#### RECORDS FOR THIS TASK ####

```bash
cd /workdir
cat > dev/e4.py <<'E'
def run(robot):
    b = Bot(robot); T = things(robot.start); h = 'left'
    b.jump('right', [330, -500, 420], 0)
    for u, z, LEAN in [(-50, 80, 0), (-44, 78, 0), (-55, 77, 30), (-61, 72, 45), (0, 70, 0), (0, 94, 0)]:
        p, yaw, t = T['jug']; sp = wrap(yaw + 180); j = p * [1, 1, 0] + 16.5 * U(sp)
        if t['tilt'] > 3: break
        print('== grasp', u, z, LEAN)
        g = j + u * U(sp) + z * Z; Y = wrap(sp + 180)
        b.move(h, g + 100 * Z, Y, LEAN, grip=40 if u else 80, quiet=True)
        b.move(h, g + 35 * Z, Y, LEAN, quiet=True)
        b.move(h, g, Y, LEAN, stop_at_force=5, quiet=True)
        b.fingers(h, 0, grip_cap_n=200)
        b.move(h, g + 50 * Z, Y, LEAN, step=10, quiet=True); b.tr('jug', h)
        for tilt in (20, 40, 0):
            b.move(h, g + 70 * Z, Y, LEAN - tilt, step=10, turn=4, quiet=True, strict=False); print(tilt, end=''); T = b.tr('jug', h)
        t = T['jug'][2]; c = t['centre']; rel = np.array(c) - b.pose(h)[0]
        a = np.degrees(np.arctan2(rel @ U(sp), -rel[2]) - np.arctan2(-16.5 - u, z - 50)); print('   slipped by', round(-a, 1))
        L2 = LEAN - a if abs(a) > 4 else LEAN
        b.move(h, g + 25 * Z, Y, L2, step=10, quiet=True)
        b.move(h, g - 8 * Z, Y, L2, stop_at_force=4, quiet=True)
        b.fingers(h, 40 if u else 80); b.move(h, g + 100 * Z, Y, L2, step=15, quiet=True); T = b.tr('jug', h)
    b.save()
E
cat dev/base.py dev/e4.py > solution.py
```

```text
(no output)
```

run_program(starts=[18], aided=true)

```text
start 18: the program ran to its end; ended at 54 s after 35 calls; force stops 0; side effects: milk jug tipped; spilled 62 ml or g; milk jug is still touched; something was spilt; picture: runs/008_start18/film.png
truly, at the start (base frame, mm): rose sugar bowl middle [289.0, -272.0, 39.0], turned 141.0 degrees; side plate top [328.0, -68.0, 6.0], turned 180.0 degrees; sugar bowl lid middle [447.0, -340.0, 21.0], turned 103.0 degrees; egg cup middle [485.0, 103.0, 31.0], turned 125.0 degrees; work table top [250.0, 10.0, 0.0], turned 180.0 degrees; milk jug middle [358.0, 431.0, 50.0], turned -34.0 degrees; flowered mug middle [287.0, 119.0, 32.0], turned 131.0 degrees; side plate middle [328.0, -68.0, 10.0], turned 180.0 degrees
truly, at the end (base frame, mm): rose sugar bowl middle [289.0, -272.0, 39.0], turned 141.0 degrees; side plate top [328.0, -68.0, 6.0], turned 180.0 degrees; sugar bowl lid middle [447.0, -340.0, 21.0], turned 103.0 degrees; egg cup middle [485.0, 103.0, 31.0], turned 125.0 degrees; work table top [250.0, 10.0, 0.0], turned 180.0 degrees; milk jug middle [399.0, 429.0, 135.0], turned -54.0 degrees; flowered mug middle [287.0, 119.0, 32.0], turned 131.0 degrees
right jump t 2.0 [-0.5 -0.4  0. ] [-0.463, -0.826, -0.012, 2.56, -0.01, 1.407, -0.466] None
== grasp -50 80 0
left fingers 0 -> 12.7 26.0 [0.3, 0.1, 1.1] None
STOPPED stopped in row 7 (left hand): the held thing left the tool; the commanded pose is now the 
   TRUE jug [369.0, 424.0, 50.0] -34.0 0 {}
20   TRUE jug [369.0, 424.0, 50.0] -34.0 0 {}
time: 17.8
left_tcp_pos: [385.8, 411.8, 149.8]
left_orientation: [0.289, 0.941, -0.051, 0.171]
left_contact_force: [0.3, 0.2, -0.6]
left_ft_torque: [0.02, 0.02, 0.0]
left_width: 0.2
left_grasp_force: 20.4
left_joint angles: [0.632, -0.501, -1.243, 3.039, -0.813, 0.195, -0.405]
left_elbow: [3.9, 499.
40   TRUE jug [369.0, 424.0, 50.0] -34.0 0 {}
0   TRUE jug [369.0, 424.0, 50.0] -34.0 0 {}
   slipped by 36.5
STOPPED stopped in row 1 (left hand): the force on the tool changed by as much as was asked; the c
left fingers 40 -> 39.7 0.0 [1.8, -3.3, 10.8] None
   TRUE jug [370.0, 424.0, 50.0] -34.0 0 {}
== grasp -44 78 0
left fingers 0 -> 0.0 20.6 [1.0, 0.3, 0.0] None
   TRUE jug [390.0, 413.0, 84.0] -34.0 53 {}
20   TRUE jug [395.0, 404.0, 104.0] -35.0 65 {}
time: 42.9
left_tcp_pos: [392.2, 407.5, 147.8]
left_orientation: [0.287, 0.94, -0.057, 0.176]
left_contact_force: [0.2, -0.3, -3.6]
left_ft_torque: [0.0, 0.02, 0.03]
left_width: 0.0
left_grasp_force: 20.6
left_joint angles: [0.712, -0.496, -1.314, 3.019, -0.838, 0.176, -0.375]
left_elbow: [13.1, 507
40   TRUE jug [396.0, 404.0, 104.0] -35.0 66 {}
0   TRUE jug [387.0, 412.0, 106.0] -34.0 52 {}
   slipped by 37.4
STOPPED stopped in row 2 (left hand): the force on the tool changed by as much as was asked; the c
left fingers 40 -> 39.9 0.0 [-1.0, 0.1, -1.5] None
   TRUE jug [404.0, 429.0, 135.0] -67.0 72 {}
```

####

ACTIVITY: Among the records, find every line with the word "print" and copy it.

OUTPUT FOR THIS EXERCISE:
        print('== grasp', u, z, LEAN)
            b.move(h, g + 70 * Z, Y, LEAN - tilt, step=10, turn=4, quiet=True, strict=False); print(tilt, end=''); T = b.tr('jug', h)
        a = np.degrees(np.arctan2(rel @ U(sp), -rel[2]) - np.arctan2(-16.5 - u, z - 50)); print('   slipped by', round(-a, 1))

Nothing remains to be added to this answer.